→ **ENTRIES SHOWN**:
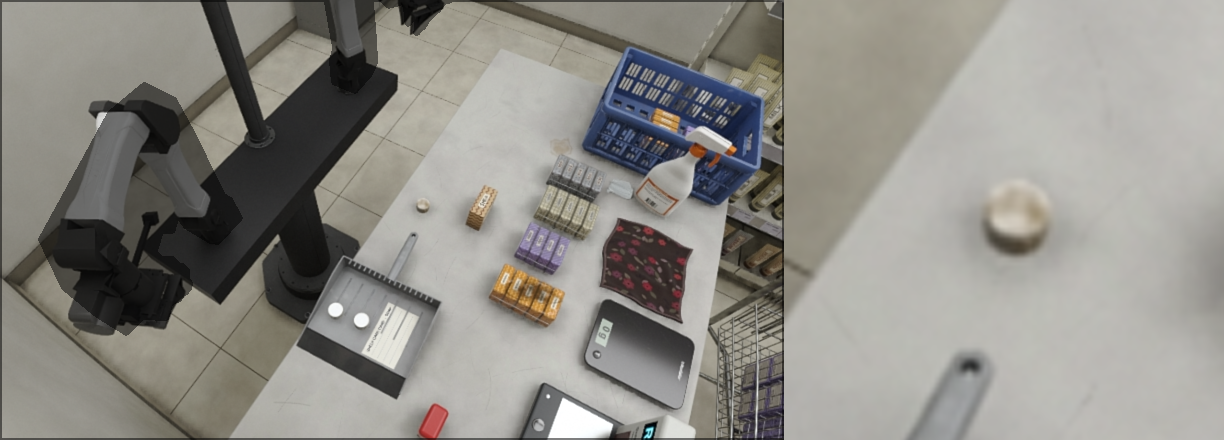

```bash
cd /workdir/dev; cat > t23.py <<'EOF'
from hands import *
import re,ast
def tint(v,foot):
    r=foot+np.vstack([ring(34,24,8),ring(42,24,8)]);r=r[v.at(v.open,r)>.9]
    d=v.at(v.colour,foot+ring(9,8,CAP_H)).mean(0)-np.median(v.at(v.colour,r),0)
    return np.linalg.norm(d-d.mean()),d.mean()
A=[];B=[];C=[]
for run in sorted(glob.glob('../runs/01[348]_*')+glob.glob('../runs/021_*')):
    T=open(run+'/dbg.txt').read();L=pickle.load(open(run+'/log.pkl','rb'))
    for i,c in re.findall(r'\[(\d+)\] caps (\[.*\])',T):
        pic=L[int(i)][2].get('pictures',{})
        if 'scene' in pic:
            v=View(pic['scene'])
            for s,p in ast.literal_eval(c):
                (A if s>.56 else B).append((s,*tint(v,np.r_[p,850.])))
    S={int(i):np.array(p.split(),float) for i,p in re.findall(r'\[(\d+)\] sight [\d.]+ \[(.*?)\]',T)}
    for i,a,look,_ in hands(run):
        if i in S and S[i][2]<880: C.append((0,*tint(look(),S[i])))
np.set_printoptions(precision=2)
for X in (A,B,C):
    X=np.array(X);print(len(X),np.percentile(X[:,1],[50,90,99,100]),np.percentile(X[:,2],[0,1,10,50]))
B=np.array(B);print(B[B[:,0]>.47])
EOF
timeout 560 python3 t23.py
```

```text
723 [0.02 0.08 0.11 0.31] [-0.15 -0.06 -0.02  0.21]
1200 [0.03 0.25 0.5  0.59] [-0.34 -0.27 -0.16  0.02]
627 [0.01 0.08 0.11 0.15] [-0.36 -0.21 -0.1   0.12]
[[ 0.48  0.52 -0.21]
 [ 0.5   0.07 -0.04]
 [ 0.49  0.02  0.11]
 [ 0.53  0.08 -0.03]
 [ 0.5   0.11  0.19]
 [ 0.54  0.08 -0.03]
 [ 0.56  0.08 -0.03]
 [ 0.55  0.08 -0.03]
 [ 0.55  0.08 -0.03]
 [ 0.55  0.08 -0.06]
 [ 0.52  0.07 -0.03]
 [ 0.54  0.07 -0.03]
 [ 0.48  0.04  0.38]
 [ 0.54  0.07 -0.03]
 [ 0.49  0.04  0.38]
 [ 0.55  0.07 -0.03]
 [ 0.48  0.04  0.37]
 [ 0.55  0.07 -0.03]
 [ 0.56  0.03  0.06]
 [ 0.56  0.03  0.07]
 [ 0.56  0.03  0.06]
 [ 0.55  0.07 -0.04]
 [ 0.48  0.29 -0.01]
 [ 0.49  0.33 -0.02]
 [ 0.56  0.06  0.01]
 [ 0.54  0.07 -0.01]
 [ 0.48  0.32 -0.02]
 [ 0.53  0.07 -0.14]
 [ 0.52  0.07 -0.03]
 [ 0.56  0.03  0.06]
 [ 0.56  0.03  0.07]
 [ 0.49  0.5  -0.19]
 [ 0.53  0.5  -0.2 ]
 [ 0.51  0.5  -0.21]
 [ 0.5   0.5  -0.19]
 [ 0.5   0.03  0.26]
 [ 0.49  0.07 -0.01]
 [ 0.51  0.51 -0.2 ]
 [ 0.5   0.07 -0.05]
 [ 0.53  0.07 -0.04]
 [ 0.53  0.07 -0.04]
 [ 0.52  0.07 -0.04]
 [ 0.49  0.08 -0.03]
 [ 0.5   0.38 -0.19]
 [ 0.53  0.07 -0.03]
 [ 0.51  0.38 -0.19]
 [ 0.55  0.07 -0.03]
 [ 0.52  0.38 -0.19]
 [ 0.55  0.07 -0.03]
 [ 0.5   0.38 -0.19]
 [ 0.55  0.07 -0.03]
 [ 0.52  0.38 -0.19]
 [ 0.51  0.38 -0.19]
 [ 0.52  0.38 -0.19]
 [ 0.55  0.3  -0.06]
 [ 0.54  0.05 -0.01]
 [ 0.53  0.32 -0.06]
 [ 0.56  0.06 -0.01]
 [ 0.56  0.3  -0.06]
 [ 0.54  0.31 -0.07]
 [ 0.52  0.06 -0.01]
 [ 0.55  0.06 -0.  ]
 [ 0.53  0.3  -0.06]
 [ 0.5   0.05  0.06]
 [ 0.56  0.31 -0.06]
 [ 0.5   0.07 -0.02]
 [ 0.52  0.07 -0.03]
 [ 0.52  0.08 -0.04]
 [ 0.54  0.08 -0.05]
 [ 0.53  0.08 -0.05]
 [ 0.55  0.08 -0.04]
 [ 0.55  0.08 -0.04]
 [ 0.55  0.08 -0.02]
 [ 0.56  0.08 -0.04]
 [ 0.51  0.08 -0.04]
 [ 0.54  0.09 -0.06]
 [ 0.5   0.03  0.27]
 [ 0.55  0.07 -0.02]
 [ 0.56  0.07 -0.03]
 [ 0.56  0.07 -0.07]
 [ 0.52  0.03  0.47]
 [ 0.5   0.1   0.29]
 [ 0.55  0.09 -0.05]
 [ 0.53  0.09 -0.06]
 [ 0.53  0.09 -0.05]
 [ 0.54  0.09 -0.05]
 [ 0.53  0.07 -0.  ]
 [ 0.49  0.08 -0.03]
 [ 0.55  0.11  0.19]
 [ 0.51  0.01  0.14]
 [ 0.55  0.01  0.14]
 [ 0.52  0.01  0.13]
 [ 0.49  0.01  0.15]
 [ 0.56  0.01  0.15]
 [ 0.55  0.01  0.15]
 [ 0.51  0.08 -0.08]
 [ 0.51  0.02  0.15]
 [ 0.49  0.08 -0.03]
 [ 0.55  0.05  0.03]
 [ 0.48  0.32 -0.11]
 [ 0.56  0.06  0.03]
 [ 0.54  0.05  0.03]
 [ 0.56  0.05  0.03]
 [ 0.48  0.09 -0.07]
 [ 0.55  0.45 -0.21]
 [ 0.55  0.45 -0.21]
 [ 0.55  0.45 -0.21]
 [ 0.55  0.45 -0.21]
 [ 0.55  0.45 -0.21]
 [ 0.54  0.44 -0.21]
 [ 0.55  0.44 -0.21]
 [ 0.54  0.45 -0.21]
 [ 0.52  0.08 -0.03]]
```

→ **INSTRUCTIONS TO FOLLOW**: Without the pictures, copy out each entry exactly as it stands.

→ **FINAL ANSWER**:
```bash
cd /workdir/dev; cat > t23.py <<'EOF'
from hands import *
import re,ast
def tint(v,foot):
    r=foot+np.vstack([ring(34,24,8),ring(42,24,8)]);r=r[v.at(v.open,r)>.9]
    d=v.at(v.colour,foot+ring(9,8,CAP_H)).mean(0)-np.median(v.at(v.colour,r),0)
    return np.linalg.norm(d-d.mean()),d.mean()
A=[];B=[];C=[]
for run in sorted(glob.glob('../runs/01[348]_*')+glob.glob('../runs/021_*')):
    T=open(run+'/dbg.txt').read();L=pickle.load(open(run+'/log.pkl','rb'))
    for i,c in re.findall(r'\[(\d+)\] caps (\[.*\])',T):
        pic=L[int(i)][2].get('pictures',{})
        if 'scene' in pic:
            v=View(pic['scene'])
            for s,p in ast.literal_eval(c):
                (A if s>.56 else B).append((s,*tint(v,np.r_[p,850.])))
    S={int(i):np.array(p.split(),float) for i,p in re.findall(r'\[(\d+)\] sight [\d.]+ \[(.*?)\]',T)}
    for i,a,look,_ in hands(run):
        if i in S and S[i][2]<880: C.append((0,*tint(look(),S[i])))
np.set_printoptions(precision=2)
for X in (A,B,C):
    X=np.array(X);print(len(X),np.percentile(X[:,1],[50,90,99,100]),np.percentile(X[:,2],[0,1,10,50]))
B=np.array(B);print(B[B[:,0]>.47])
EOF
timeout 560 python3 t23.py
```

```text
723 [0.02 0.08 0.11 0.31] [-0.15 -0.06 -0.02  0.21]
1200 [0.03 0.25 0.5  0.59] [-0.34 -0.27 -0.16  0.02]
627 [0.01 0.08 0.11 0.15] [-0.36 -0.21 -0.1   0.12]
[[ 0.48  0.52 -0.21]
 [ 0.5   0.07 -0.04]
 [ 0.49  0.02  0.11]
 [ 0.53  0.08 -0.03]
 [ 0.5   0.11  0.19]
 [ 0.54  0.08 -0.03]
 [ 0.56  0.08 -0.03]
 [ 0.55  0.08 -0.03]
 [ 0.55  0.08 -0.03]
 [ 0.55  0.08 -0.06]
 [ 0.52  0.07 -0.03]
 [ 0.54  0.07 -0.03]
 [ 0.48  0.04  0.38]
 [ 0.54  0.07 -0.03]
 [ 0.49  0.04  0.38]
 [ 0.55  0.07 -0.03]
 [ 0.48  0.04  0.37]
 [ 0.55  0.07 -0.03]
 [ 0.56  0.03  0.06]
 [ 0.56  0.03  0.07]
 [ 0.56  0.03  0.06]
 [ 0.55  0.07 -0.04]
 [ 0.48  0.29 -0.01]
 [ 0.49  0.33 -0.02]
 [ 0.56  0.06  0.01]
 [ 0.54  0.07 -0.01]
 [ 0.48  0.32 -0.02]
 [ 0.53  0.07 -0.14]
 [ 0.52  0.07 -0.03]
 [ 0.56  0.03  0.06]
 [ 0.56  0.03  0.07]
 [ 0.49  0.5  -0.19]
 [ 0.53  0.5  -0.2 ]
 [ 0.51  0.5  -0.21]
 [ 0.5   0.5  -0.19]
 [ 0.5   0.03  0.26]
 [ 0.49  0.07 -0.01]
 [ 0.51  0.51 -0.2 ]
 [ 0.5   0.07 -0.05]
 [ 0.53  0.07 -0.04]
 [ 0.53  0.07 -0.04]
 [ 0.52  0.07 -0.04]
 [ 0.49  0.08 -0.03]
 [ 0.5   0.38 -0.19]
 [ 0.53  0.07 -0.03]
 [ 0.51  0.38 -0.19]
 [ 0.55  0.07 -0.03]
 [ 0.52  0.38 -0.19]
 [ 0.55  0.07 -0.03]
 [ 0.5   0.38 -0.19]
 [ 0.55  0.07 -0.03]
 [ 0.52  0.38 -0.19]
 [ 0.51  0.38 -0.19]
 [ 0.52  0.38 -0.19]
 [ 0.55  0.3  -0.06]
 [ 0.54  0.05 -0.01]
 [ 0.53  0.32 -0.06]
 [ 0.56  0.06 -0.01]
 [ 0.56  0.3  -0.06]
 [ 0.54  0.31 -0.07]
 [ 0.52  0.06 -0.01]
 [ 0.55  0.06 -0.  ]
 [ 0.53  0.3  -0.06]
 [ 0.5   0.05  0.06]
 [ 0.56  0.31 -0.06]
 [ 0.5   0.07 -0.02]
 [ 0.52  0.07 -0.03]
 [ 0.52  0.08 -0.04]
 [ 0.54  0.08 -0.05]
 [ 0.53  0.08 -0.05]
 [ 0.55  0.08 -0.04]
 [ 0.55  0.08 -0.04]
 [ 0.55  0.08 -0.02]
 [ 0.56  0.08 -0.04]
 [ 0.51  0.08 -0.04]
 [ 0.54  0.09 -0.06]
 [ 0.5   0.03  0.27]
 [ 0.55  0.07 -0.02]
 [ 0.56  0.07 -0.03]
 [ 0.56  0.07 -0.07]
 [ 0.52  0.03  0.47]
 [ 0.5   0.1   0.29]
 [ 0.55  0.09 -0.05]
 [ 0.53  0.09 -0.06]
 [ 0.53  0.09 -0.05]
 [ 0.54  0.09 -0.05]
 [ 0.53  0.07 -0.  ]
 [ 0.49  0.08 -0.03]
 [ 0.55  0.11  0.19]
 [ 0.51  0.01  0.14]
 [ 0.55  0.01  0.14]
 [ 0.52  0.01  0.13]
 [ 0.49  0.01  0.15]
 [ 0.56  0.01  0.15]
 [ 0.55  0.01  0.15]
 [ 0.51  0.08 -0.08]
 [ 0.51  0.02  0.15]
 [ 0.49  0.08 -0.03]
 [ 0.55  0.05  0.03]
 [ 0.48  0.32 -0.11]
 [ 0.56  0.06  0.03]
 [ 0.54  0.05  0.03]
 [ 0.56  0.05  0.03]
 [ 0.48  0.09 -0.07]
 [ 0.55  0.45 -0.21]
 [ 0.55  0.45 -0.21]
 [ 0.55  0.45 -0.21]
 [ 0.55  0.45 -0.21]
 [ 0.55  0.45 -0.21]
 [ 0.54  0.44 -0.21]
 [ 0.55  0.44 -0.21]
 [ 0.54  0.45 -0.21]
 [ 0.52  0.08 -0.03]]
```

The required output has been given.